Ancaman keamanan siber selanjutnya adalah DDoS Attack (Distributed Denial-of-Service).


Menurut Upguard, pada tahun 2020 lalu, industri keuangan mengalami serangan DDoS tertinggi
dalam sejarah. Sebenarnya, bagaimana serangan ini bekerja?

Saat DDoS menyerang, server korban akan mendapat permintaan koneksi palsu. Akibatnya,
server akan kewalahan dan sistem pun memaksanya untuk offline. Serangan ini sangat
komprehensif sehingga dapat menyerang berbagai lapisan. Mulai dari nasabah hingga
infrastruktur IT milik perbankan, semua berpotensi terserang DDoS. Hal ini kemudian
menyebabkan dampak yang begitu merugikan. Bahkan tak jarang, sistem memerlukan waktu
lama untuk bisa pulih kembali.

4. Malware

Terakhir ada malware. Serangan keamanan siber ini memanfaatkan email untuk meluncurkan
berbagai jenis risiko. Contoh yang paling sering terjadi adalah pencurian kredensial nasabah
dengan virus Trojan.

Laporan dari Bluelive menyebutkan bahwa lima jenis malware teratas digunakan untuk
pencurian kredensial pada sektor keuangan. Kelima malware tersebut adalah Arkei, Azorult,
Collector, Raccoonstealer, dan Redline.

Di Indonesia sendiri, sektor perbankan adalah salah satu target serangan malware. Untuk
menarget perusahaan perbankan, malware yang paling banyak digunakan adalah jenis conficker.

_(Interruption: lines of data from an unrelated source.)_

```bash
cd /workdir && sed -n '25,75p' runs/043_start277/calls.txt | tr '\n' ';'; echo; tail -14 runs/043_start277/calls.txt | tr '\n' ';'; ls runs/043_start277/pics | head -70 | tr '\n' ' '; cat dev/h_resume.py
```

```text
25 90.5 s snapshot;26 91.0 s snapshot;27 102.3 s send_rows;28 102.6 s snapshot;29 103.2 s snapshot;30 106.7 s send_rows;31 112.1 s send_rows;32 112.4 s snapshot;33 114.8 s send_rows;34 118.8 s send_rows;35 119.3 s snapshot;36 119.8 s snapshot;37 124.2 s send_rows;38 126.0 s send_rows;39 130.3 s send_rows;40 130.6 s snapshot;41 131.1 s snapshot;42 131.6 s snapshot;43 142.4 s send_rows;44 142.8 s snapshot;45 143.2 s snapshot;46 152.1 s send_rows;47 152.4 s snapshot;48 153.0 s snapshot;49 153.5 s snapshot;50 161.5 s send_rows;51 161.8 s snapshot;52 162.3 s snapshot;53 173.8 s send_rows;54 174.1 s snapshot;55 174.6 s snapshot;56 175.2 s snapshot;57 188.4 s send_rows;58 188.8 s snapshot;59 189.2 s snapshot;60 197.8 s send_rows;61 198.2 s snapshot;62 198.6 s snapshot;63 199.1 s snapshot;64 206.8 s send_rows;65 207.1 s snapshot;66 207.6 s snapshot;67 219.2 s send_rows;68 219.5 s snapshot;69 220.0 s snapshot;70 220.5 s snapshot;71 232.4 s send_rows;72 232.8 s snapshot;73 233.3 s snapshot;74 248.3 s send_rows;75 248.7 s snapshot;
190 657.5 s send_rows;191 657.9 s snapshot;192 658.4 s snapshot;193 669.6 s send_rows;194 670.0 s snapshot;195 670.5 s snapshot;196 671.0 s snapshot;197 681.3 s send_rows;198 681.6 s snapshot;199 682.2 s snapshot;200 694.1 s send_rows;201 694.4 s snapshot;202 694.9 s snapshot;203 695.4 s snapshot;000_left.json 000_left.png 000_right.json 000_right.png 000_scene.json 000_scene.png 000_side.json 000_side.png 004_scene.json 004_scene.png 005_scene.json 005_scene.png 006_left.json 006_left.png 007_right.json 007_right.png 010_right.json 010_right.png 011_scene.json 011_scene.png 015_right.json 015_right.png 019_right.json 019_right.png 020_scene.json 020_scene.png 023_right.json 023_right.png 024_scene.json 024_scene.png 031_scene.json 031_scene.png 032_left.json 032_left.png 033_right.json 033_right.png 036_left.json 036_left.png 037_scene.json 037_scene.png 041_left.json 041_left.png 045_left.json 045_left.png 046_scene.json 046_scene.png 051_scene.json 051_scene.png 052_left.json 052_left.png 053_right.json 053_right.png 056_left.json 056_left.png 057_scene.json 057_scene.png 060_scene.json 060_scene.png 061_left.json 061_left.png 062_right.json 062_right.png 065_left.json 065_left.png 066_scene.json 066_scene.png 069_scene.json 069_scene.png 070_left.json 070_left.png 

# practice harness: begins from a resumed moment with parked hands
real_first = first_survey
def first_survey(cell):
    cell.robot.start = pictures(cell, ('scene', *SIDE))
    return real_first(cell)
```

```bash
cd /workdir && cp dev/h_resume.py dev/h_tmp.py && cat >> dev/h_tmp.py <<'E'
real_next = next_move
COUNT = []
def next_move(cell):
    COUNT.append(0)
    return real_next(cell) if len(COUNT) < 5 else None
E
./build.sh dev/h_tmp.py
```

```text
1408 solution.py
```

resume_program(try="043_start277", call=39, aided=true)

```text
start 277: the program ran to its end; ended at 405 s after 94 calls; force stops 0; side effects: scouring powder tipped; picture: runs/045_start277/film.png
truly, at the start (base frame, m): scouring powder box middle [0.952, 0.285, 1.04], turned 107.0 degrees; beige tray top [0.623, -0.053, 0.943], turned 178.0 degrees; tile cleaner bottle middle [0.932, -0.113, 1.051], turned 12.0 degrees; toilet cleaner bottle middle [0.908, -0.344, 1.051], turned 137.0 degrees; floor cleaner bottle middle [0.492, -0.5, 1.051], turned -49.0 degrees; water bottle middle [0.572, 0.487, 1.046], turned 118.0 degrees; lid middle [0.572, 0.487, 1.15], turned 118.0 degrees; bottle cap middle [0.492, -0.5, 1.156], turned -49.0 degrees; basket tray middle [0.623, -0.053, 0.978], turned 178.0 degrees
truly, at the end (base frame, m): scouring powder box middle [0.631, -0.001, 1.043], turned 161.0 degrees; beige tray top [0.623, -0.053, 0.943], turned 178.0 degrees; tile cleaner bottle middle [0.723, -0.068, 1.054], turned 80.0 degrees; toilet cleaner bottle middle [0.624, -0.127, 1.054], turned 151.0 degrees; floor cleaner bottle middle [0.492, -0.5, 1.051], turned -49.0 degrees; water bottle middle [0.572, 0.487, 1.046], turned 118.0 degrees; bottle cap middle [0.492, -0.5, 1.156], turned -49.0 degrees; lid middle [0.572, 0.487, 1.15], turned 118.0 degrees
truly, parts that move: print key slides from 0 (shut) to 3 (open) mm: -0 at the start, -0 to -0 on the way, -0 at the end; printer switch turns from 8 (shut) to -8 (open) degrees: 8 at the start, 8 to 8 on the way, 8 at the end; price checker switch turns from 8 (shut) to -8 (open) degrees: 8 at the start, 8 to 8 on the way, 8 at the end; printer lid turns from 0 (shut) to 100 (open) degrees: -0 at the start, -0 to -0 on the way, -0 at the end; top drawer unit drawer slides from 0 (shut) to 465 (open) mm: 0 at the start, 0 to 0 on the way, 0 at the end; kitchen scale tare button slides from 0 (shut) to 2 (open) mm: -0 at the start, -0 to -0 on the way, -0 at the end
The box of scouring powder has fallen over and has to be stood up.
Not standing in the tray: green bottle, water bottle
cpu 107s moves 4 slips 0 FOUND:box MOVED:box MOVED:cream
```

Bagaimana industri keuangan mengelola risiko keamanan


siber?
Sekarang sampai pada pertanyaan utamanya: apa yang harus dilakukan untuk meminimalisir
risiko keamanan siber di atas?

Meski serangan keamanan siber di atas begitu berbahaya, bukan berarti tidak ada cara untuk
mengatasinya. Bahkan, Anda dapat melakukan beberapa langkah pencegahan agar serangan
tidak menimbulkan kerugian besar. Industri perbankan dapat menerapkan cara-cara berikut untuk
meningkatkan keamanan mereka di dunia maya:

 Manajemen Risiko Pihak Ketiga – Cara ini akan membantu Anda untuk mengidentifikasi
kerentanan keamanan pada seluruh layanan cloud pihak ketiga yang digunakan.
 Otentikasi Multifaktor – Dengan menerapkan autentikasi multi-faktor, maka pelaku serangan
akan kesulitan untuk mengakses kredensial nasabah.
 Firewall – Perusahaan perbankan harus rutin memperbarui firewall. Dengan memperbarui
firewall, maka sistem dapat segera mendeteksi dan memblokir serangan malware.

Dari sini, bisa disimpulkan bahwa industri keuangan adalah sektor yang rentan terhadap
serangan siber. Namun, serangan tersebut dapat ditangani asalkan Anda menerapkan manajemen
risiko yang baik. Ini karena pada dasarnya, teknologi keamanan siber pun ikut berkembang di
saat serangan malware terus bermutasi.